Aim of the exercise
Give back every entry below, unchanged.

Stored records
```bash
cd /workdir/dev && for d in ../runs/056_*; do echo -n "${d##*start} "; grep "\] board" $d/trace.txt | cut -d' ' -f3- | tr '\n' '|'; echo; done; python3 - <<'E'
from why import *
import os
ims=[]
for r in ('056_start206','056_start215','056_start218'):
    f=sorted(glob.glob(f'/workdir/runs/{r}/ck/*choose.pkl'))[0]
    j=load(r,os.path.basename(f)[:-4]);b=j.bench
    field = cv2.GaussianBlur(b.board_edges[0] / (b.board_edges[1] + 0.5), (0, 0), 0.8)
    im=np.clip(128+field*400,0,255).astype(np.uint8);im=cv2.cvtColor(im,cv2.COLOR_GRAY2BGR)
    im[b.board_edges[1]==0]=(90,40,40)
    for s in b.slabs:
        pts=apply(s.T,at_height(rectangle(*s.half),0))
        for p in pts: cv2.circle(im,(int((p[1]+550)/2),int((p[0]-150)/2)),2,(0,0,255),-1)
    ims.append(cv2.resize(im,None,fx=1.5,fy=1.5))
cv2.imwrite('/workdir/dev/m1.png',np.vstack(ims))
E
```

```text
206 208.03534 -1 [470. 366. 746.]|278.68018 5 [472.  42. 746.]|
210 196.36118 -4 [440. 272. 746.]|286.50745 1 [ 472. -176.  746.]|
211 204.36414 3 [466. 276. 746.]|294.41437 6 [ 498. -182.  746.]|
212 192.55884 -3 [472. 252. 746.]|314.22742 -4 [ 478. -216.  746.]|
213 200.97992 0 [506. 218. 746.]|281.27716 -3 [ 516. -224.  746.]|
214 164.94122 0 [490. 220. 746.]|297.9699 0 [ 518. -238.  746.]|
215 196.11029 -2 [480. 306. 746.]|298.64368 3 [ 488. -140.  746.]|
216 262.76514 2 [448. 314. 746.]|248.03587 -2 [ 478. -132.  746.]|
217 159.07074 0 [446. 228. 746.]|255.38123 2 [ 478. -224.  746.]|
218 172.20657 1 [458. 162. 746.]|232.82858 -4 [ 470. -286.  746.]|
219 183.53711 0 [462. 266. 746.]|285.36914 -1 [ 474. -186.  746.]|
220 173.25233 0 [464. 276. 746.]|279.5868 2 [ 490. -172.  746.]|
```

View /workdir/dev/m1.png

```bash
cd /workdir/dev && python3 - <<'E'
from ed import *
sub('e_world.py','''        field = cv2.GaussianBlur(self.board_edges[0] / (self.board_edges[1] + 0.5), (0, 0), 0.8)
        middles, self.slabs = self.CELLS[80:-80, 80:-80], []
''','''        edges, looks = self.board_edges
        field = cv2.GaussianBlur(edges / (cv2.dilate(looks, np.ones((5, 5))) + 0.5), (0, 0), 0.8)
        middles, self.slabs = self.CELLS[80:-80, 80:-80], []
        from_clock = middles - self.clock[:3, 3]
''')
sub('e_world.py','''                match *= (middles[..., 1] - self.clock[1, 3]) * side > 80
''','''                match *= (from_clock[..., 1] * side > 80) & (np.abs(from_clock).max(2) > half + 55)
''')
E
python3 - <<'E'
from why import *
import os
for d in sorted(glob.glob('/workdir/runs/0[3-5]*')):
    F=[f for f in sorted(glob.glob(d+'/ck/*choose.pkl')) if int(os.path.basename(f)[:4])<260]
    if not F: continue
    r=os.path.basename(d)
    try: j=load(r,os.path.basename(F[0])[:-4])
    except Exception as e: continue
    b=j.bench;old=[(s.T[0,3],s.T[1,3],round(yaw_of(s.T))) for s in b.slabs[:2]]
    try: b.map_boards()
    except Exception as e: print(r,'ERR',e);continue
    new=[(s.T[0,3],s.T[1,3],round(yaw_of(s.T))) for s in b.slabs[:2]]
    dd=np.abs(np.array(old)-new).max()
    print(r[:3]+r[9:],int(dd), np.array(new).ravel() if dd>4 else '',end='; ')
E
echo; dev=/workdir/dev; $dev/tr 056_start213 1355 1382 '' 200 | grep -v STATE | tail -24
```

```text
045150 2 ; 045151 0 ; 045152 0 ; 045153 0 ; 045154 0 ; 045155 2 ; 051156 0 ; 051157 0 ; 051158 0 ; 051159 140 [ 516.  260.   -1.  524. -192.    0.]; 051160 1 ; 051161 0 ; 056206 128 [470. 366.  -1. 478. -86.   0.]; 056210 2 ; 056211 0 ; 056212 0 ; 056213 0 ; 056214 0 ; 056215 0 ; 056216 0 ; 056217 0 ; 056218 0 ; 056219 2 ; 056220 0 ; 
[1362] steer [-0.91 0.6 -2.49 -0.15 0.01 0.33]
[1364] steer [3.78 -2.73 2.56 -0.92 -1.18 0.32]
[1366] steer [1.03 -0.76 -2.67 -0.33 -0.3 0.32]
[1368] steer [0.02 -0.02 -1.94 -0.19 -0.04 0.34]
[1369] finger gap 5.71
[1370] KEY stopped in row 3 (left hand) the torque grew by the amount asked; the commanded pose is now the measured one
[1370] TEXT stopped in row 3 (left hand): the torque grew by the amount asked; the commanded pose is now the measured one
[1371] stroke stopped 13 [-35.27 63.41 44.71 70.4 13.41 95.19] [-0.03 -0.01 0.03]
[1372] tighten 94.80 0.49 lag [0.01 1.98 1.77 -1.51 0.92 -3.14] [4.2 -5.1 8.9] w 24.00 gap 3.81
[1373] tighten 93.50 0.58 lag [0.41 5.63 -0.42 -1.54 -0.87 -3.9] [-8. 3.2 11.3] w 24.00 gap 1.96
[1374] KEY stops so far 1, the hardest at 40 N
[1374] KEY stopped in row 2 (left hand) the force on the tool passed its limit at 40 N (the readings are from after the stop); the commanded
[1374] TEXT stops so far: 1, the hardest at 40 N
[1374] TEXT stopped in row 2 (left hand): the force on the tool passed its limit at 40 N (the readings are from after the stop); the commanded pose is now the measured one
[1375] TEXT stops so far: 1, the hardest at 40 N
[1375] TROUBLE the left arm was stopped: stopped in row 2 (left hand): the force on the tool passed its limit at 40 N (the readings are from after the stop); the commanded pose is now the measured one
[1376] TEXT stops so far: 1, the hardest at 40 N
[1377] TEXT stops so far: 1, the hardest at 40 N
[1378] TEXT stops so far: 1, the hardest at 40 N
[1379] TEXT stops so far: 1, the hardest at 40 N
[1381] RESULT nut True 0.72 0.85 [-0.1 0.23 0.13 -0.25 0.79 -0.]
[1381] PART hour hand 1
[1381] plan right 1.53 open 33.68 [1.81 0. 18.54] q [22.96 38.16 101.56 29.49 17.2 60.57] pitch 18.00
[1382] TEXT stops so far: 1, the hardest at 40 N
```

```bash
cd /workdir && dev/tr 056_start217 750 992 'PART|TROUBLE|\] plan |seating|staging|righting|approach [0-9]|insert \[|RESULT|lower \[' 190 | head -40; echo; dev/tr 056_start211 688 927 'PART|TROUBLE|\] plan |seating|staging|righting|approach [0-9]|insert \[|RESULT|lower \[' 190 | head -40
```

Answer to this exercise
```bash
cd /workdir/dev && for d in ../runs/056_*; do echo -n "${d##*start} "; grep "\] board" $d/trace.txt | cut -d' ' -f3- | tr '\n' '|'; echo; done; python3 - <<'E'
from why import *
import os
ims=[]
for r in ('056_start206','056_start215','056_start218'):
    f=sorted(glob.glob(f'/workdir/runs/{r}/ck/*choose.pkl'))[0]
    j=load(r,os.path.basename(f)[:-4]);b=j.bench
    field = cv2.GaussianBlur(b.board_edges[0] / (b.board_edges[1] + 0.5), (0, 0), 0.8)
    im=np.clip(128+field*400,0,255).astype(np.uint8);im=cv2.cvtColor(im,cv2.COLOR_GRAY2BGR)
    im[b.board_edges[1]==0]=(90,40,40)
    for s in b.slabs:
        pts=apply(s.T,at_height(rectangle(*s.half),0))
        for p in pts: cv2.circle(im,(int((p[1]+550)/2),int((p[0]-150)/2)),2,(0,0,255),-1)
    ims.append(cv2.resize(im,None,fx=1.5,fy=1.5))
cv2.imwrite('/workdir/dev/m1.png',np.vstack(ims))
E
```

```text
206 208.03534 -1 [470. 366. 746.]|278.68018 5 [472.  42. 746.]|
210 196.36118 -4 [440. 272. 746.]|286.50745 1 [ 472. -176.  746.]|
211 204.36414 3 [466. 276. 746.]|294.41437 6 [ 498. -182.  746.]|
212 192.55884 -3 [472. 252. 746.]|314.22742 -4 [ 478. -216.  746.]|
213 200.97992 0 [506. 218. 746.]|281.27716 -3 [ 516. -224.  746.]|
214 164.94122 0 [490. 220. 746.]|297.9699 0 [ 518. -238.  746.]|
215 196.11029 -2 [480. 306. 746.]|298.64368 3 [ 488. -140.  746.]|
216 262.76514 2 [448. 314. 746.]|248.03587 -2 [ 478. -132.  746.]|
217 159.07074 0 [446. 228. 746.]|255.38123 2 [ 478. -224.  746.]|
218 172.20657 1 [458. 162. 746.]|232.82858 -4 [ 470. -286.  746.]|
219 183.53711 0 [462. 266. 746.]|285.36914 -1 [ 474. -186.  746.]|
220 173.25233 0 [464. 276. 746.]|279.5868 2 [ 490. -172.  746.]|
```

View /workdir/dev/m1.png

```bash
cd /workdir/dev && python3 - <<'E'
from ed import *
sub('e_world.py','''        field = cv2.GaussianBlur(self.board_edges[0] / (self.board_edges[1] + 0.5), (0, 0), 0.8)
        middles, self.slabs = self.CELLS[80:-80, 80:-80], []
''','''        edges, looks = self.board_edges
        field = cv2.GaussianBlur(edges / (cv2.dilate(looks, np.ones((5, 5))) + 0.5), (0, 0), 0.8)
        middles, self.slabs = self.CELLS[80:-80, 80:-80], []
        from_clock = middles - self.clock[:3, 3]
''')
sub('e_world.py','''                match *= (middles[..., 1] - self.clock[1, 3]) * side > 80
''','''                match *= (from_clock[..., 1] * side > 80) & (np.abs(from_clock).max(2) > half + 55)
''')
E
python3 - <<'E'
from why import *
import os
for d in sorted(glob.glob('/workdir/runs/0[3-5]*')):
    F=[f for f in sorted(glob.glob(d+'/ck/*choose.pkl')) if int(os.path.basename(f)[:4])<260]
    if not F: continue
    r=os.path.basename(d)
    try: j=load(r,os.path.basename(F[0])[:-4])
    except Exception as e: continue
    b=j.bench;old=[(s.T[0,3],s.T[1,3],round(yaw_of(s.T))) for s in b.slabs[:2]]
    try: b.map_boards()
    except Exception as e: print(r,'ERR',e);continue
    new=[(s.T[0,3],s.T[1,3],round(yaw_of(s.T))) for s in b.slabs[:2]]
    dd=np.abs(np.array(old)-new).max()
    print(r[:3]+r[9:],int(dd), np.array(new).ravel() if dd>4 else '',end='; ')
E
echo; dev=/workdir/dev; $dev/tr 056_start213 1355 1382 '' 200 | grep -v STATE | tail -24
```

```text
045150 2 ; 045151 0 ; 045152 0 ; 045153 0 ; 045154 0 ; 045155 2 ; 051156 0 ; 051157 0 ; 051158 0 ; 051159 140 [ 516.  260.   -1.  524. -192.    0.]; 051160 1 ; 051161 0 ; 056206 128 [470. 366.  -1. 478. -86.   0.]; 056210 2 ; 056211 0 ; 056212 0 ; 056213 0 ; 056214 0 ; 056215 0 ; 056216 0 ; 056217 0 ; 056218 0 ; 056219 2 ; 056220 0 ; 
[1362] steer [-0.91 0.6 -2.49 -0.15 0.01 0.33]
[1364] steer [3.78 -2.73 2.56 -0.92 -1.18 0.32]
[1366] steer [1.03 -0.76 -2.67 -0.33 -0.3 0.32]
[1368] steer [0.02 -0.02 -1.94 -0.19 -0.04 0.34]
[1369] finger gap 5.71
[1370] KEY stopped in row 3 (left hand) the torque grew by the amount asked; the commanded pose is now the measured one
[1370] TEXT stopped in row 3 (left hand): the torque grew by the amount asked; the commanded pose is now the measured one
[1371] stroke stopped 13 [-35.27 63.41 44.71 70.4 13.41 95.19] [-0.03 -0.01 0.03]
[1372] tighten 94.80 0.49 lag [0.01 1.98 1.77 -1.51 0.92 -3.14] [4.2 -5.1 8.9] w 24.00 gap 3.81
[1373] tighten 93.50 0.58 lag [0.41 5.63 -0.42 -1.54 -0.87 -3.9] [-8. 3.2 11.3] w 24.00 gap 1.96
[1374] KEY stops so far 1, the hardest at 40 N
[1374] KEY stopped in row 2 (left hand) the force on the tool passed its limit at 40 N (the readings are from after the stop); the commanded
[1374] TEXT stops so far: 1, the hardest at 40 N
[1374] TEXT stopped in row 2 (left hand): the force on the tool passed its limit at 40 N (the readings are from after the stop); the commanded pose is now the measured one
[1375] TEXT stops so far: 1, the hardest at 40 N
[1375] TROUBLE the left arm was stopped: stopped in row 2 (left hand): the force on the tool passed its limit at 40 N (the readings are from after the stop); the commanded pose is now the measured one
[1376] TEXT stops so far: 1, the hardest at 40 N
[1377] TEXT stops so far: 1, the hardest at 40 N
[1378] TEXT stops so far: 1, the hardest at 40 N
[1379] TEXT stops so far: 1, the hardest at 40 N
[1381] RESULT nut True 0.72 0.85 [-0.1 0.23 0.13 -0.25 0.79 -0.]
[1381] PART hour hand 1
[1381] plan right 1.53 open 33.68 [1.81 0. 18.54] q [22.96 38.16 101.56 29.49 17.2 60.57] pitch 18.00
[1382] TEXT stops so far: 1, the hardest at 40 N
```

```bash
cd /workdir && dev/tr 056_start217 750 992 'PART|TROUBLE|\] plan |seating|staging|righting|approach [0-9]|insert \[|RESULT|lower \[' 190 | head -40; echo; dev/tr 056_start211 688 927 'PART|TROUBLE|\] plan |seating|staging|righting|approach [0-9]|insert \[|RESULT|lower \[' 190 | head -40
```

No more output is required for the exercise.